= Goat Hall Productions =

Opera and theatre company (1997–present) in San Francisco, California, U.S.

Goat Hall Productions (GHP) is an opera company and musical theatre company based in Potrero Hill in San Francisco, California, United States. Presenting programs under the names San Francisco Cabaret Opera, Fresh Voices Festival of New Works, and The Kurt Weill Project, it was co-founded in 1997 by Harriet March Page and Dave Hurlbert, and is dedicated to the performance of opera and song, with a special interest in contemporary music.

They have presented works by Henry Purcell, John Pepusch, W.A. Mozart, Franz Schubert, Robert Schumann, Johann Strauss II, Gustav Mahler, Ralph Vaughan Williams, Igor Stravinsky, Francis Poulenc, Kurt Weill, Gian Carlo Menotti, Benjamin Britten, Leonard Bernstein, Stephen Sondheim, and living composers—particularly those of the San Francisco Bay Area.

== History ==
Goat Hall was founded in the venue of that name, located at 400 Missouri Street in San Francisco's Potrero Hill district—the former home of the Pickle Family Circus.

The group has presented world, U.S., and San Francisco premieres of works including those of Mark Alburger, Greg Bartholomew, John G. Bilotta, Daniel Felsenfeld, Steven Clark, Alden Jenks, Veronika Krausas, Lisa Scola Prosek, Mona Lyn Reese, Mary Watkins, and Cynthia Weyuker. Since 2001, GHP has also presented productions elsewhere in San Francisco (including Community Music Center, EXIT Theatre, Old First Church, Potrero Hill Neighborhood House, and Thick House), as well as Berkeley (Julia Morgan Chamber Arts House, and Live Oak Theatre), Oakland (Chapel of the Chimes and Oakland Metro Opera), and San Rafael (Dominican University of California).

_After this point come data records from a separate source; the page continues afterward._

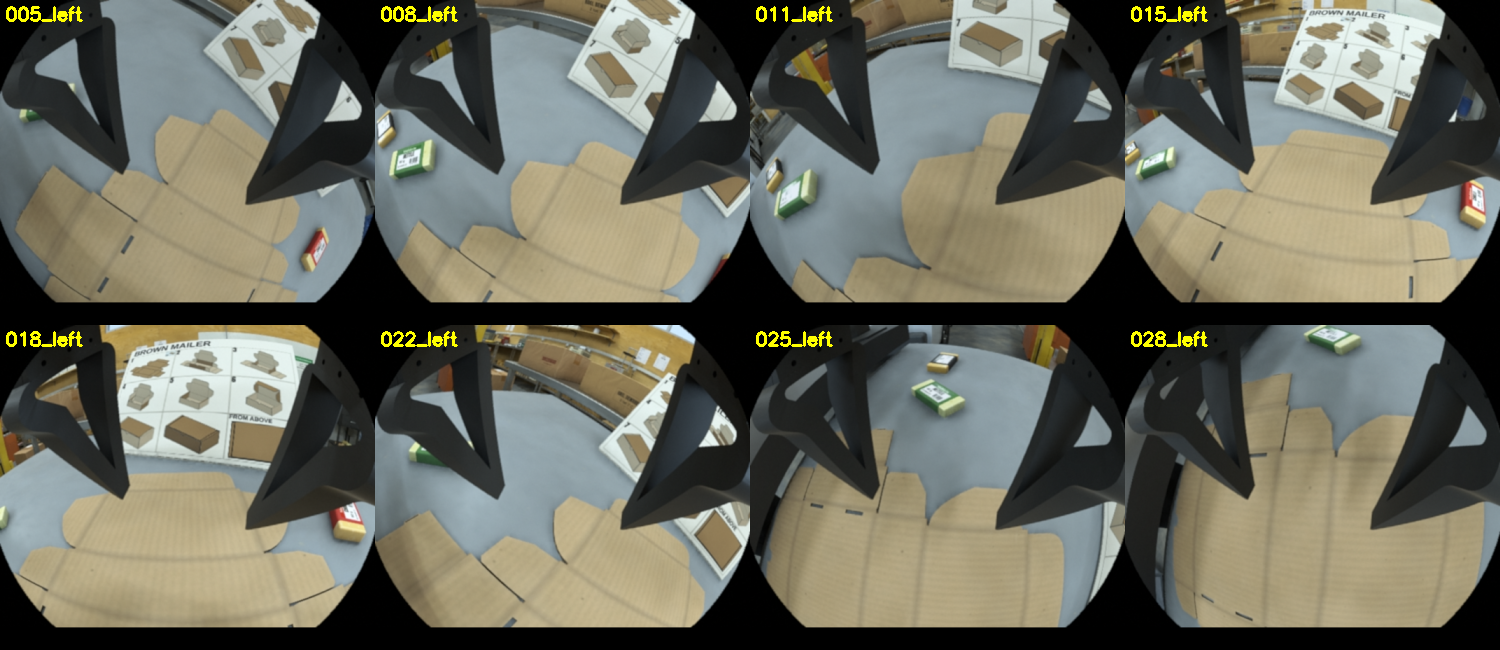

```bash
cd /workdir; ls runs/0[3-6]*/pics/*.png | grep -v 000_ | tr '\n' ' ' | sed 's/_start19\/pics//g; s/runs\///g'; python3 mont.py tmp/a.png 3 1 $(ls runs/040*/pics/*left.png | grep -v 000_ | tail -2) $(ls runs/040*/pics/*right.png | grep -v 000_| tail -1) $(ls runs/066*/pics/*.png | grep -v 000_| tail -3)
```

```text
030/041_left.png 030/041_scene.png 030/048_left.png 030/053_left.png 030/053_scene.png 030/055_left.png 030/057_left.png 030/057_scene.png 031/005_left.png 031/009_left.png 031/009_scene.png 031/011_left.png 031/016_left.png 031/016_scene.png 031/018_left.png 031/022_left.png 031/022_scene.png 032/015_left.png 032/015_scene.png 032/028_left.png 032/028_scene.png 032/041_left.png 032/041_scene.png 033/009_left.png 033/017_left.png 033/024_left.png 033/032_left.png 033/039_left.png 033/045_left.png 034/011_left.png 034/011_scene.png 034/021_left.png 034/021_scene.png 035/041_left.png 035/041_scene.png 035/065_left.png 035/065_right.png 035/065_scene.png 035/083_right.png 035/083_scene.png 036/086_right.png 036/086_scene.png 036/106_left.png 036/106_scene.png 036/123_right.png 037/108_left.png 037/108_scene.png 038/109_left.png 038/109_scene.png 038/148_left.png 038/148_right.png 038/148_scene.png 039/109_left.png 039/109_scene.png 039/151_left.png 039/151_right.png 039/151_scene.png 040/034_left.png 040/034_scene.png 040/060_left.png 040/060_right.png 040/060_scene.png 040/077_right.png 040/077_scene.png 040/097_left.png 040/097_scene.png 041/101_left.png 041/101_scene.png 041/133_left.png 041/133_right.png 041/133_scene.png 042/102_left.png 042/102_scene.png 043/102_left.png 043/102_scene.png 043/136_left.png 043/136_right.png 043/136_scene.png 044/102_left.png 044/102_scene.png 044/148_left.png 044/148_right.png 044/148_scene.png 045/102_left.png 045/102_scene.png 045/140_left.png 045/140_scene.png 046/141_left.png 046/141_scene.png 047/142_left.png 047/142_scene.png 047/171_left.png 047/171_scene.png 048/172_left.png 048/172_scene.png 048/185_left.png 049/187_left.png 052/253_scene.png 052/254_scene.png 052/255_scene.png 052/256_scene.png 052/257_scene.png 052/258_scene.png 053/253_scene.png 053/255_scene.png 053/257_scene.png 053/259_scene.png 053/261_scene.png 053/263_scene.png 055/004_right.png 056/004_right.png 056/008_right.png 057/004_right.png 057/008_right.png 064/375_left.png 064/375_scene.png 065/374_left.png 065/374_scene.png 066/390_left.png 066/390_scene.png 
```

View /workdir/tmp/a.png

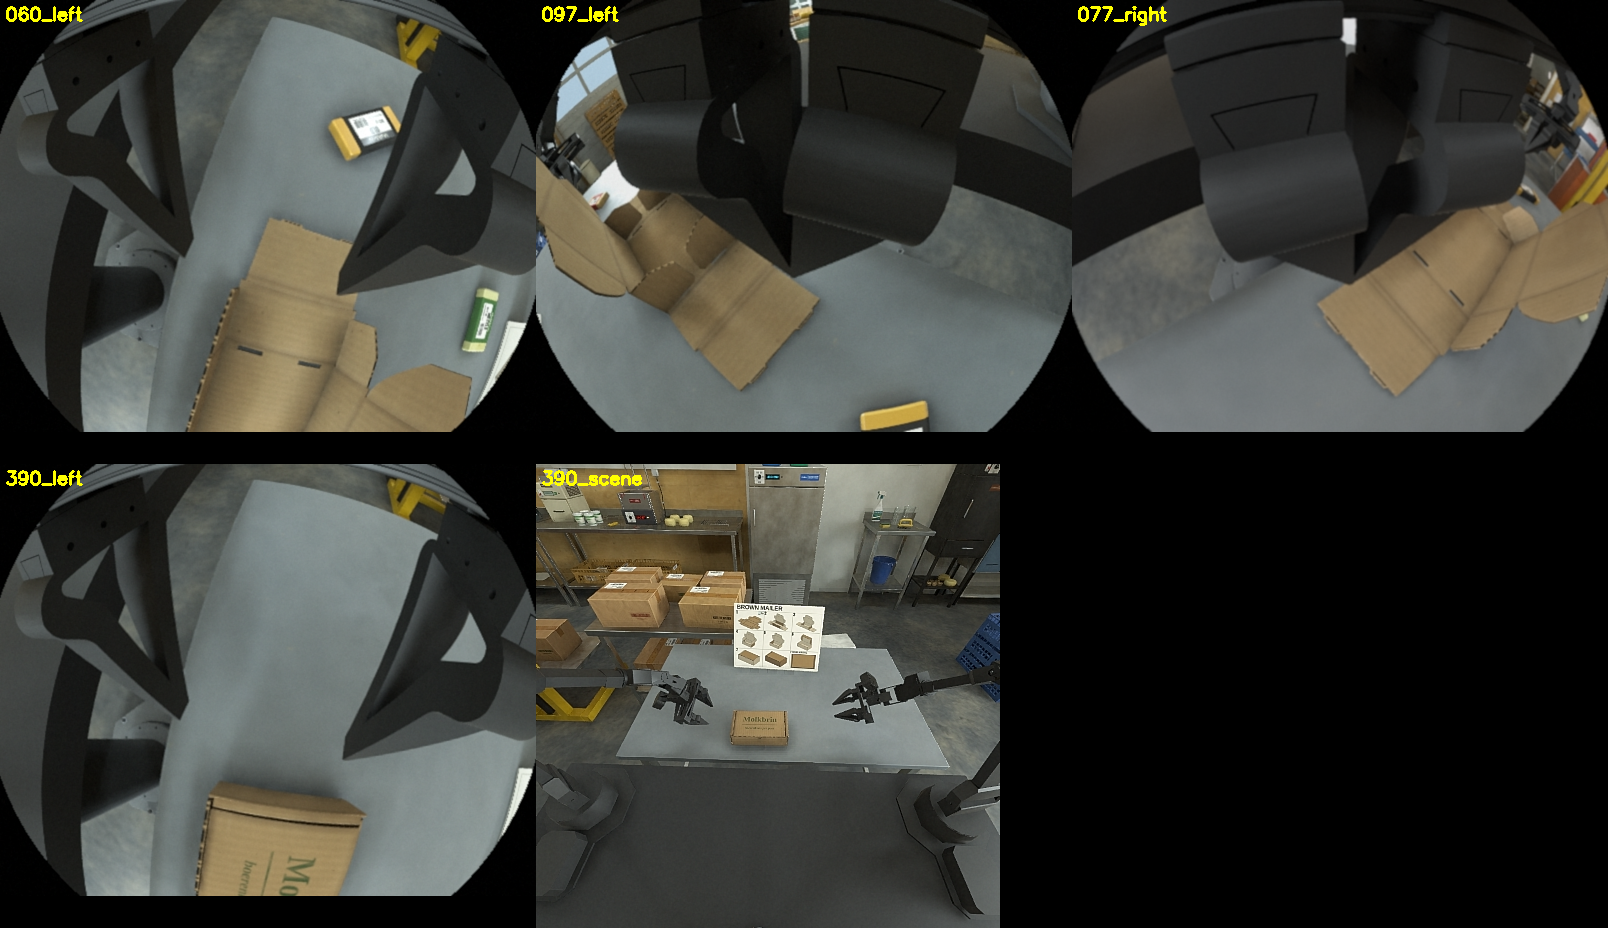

The organization's Artistic Director and Founder is Harriet March Page. Mark Alburger is Music Director. Guest artists have included Janis Martin (soprano) and Erling Wold, the latter on a collaborative program with San Francisco Composers Chamber Orchestra.

GHP has been covered by Berkeley Daily Planet, East Bay Express, San Francisco Bay Guardian, and San Francisco Chronicle.

Goat Hall has received support from the Ann and Gordon Getty Foundation, William and Flora Hewlett Foundation, Marra Foundation, Meet the Composer, MetLife Foundation, Theatre Bay Area CASH Grants, and the Zellerbach Family Foundation.

With its annual Fresh Voices programs, Goat Hall Productions is at the forefront of presenting new operas and songs in the San Francisco Bay Area, having showcased more than 120 new works in the last decade.